Le puissant brasier jetait encore une fois de hautes flammes, qu’il poussait vers le ciel, et les murs d’Ilion paraissaient rouges, à travers la nuit sombre ; l’amas énorme du bois entassé, venant à s’écrouler, produisit un dernier embrasement : les ossements d’Hector s’affaissèrent, et le plus illustre des Troyens n’était plus qu’une cendre éparse sur le sol.

Alors Achille se leva de son siège devant sa tente, où il passait, à veiller, les heures de la nuit. Il contemplait les jeux effrayants de la flamme lointaine et le mouvement de la lueur changeante, sans quitter des yeux la citadelle rougeâtre de Pergame.
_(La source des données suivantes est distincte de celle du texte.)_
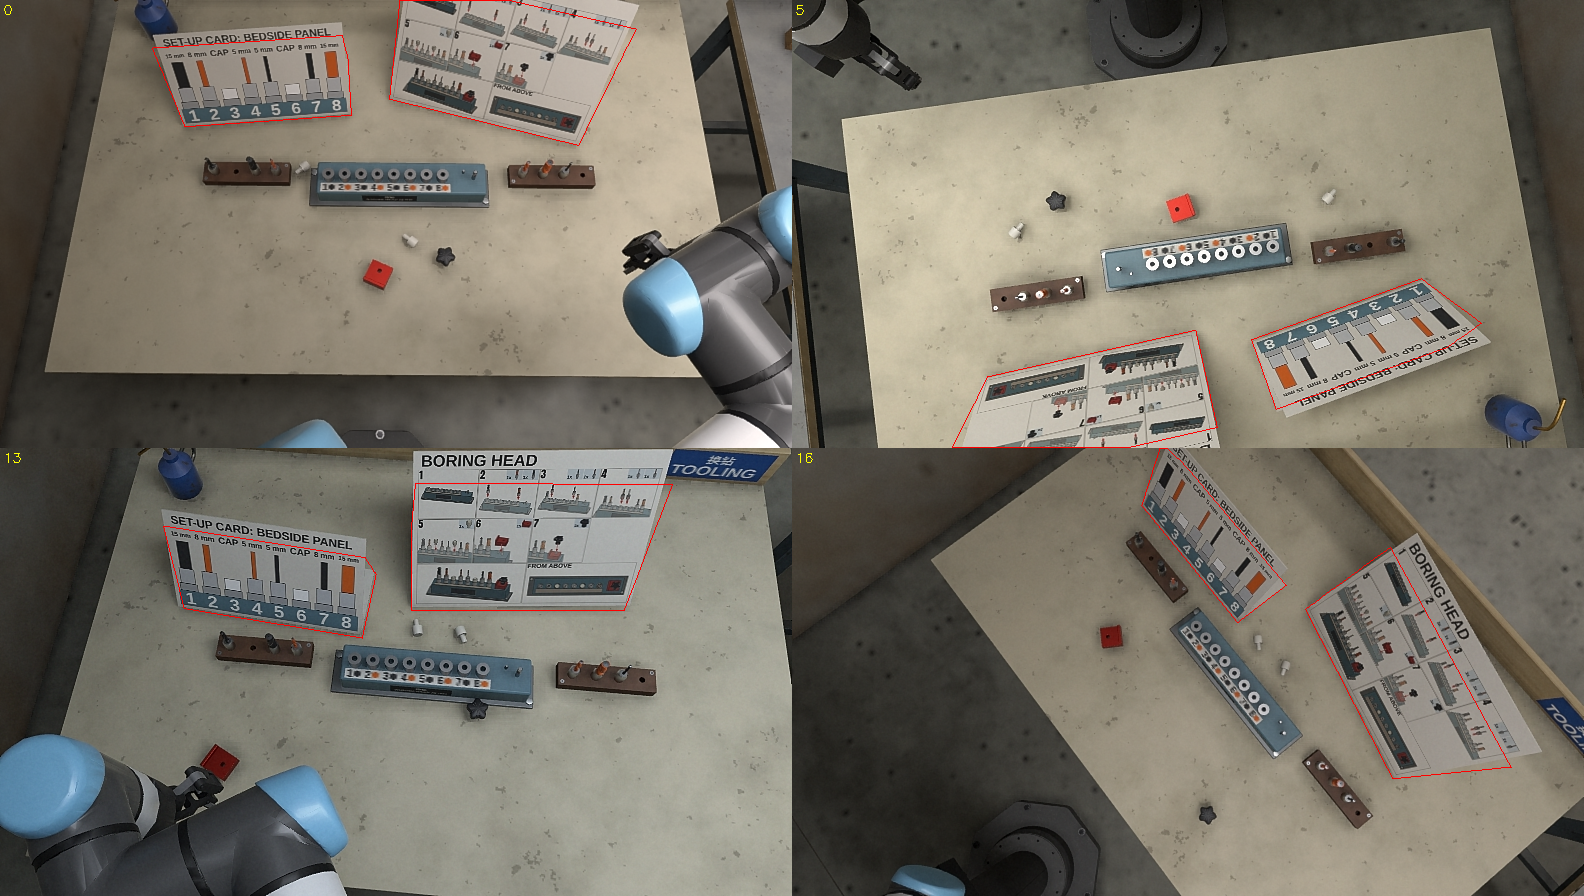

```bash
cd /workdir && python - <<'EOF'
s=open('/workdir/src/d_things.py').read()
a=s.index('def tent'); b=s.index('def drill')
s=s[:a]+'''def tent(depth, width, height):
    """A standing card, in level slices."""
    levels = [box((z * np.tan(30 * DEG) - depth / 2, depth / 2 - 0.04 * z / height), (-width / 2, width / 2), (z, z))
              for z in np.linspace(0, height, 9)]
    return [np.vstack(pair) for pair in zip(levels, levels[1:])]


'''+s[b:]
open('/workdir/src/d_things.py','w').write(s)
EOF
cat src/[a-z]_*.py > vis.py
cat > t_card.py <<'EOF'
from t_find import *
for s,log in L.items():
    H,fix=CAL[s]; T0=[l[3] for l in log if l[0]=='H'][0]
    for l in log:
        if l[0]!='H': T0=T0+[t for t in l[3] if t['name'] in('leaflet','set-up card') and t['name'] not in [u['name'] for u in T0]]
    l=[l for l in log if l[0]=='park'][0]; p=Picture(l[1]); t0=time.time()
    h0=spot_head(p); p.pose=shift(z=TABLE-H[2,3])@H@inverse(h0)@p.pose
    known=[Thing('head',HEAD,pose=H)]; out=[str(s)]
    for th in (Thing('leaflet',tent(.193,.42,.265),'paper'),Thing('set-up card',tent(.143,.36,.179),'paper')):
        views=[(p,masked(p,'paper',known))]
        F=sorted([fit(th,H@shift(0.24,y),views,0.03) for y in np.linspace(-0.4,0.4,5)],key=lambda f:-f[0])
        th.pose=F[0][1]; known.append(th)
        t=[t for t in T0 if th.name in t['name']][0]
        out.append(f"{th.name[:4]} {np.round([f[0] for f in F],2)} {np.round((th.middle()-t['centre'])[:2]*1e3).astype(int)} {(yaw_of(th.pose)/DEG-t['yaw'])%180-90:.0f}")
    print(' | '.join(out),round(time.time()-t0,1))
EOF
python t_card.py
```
Il sentait encore, dans le fond de son cœur, la haine du mort qui avait frappé son ami, et qui maintenant descendait dans la sépulture.

Mais, lorsque la fureur du feu dévorant se fut apaisée par degrés, et qu’en même temps la déesse aux doigts de roses embellit la mer et le rivage, en sorte que les flammes horribles pâlirent, l’héroïque fils de Pélée, saisi d’une émotion douce et profonde, se tourna vers Antiloque, et lui dit ces graves paroles :

« Ainsi viendra le jour, où des ruines d’Ilion s’élèveront bientôt la fumée et la flamme, poussées par les vents de Thrace ; elles obscurciront la longue cime de l’Ida et le sommet de Gargare. Mais je ne les verrai pas. L’aurore vigilante m’a trouvé recueillant les os de Patrocle ; elle trouve les frères d’Hector oc-

  1. Gœthe a laissé ce poème inachevé.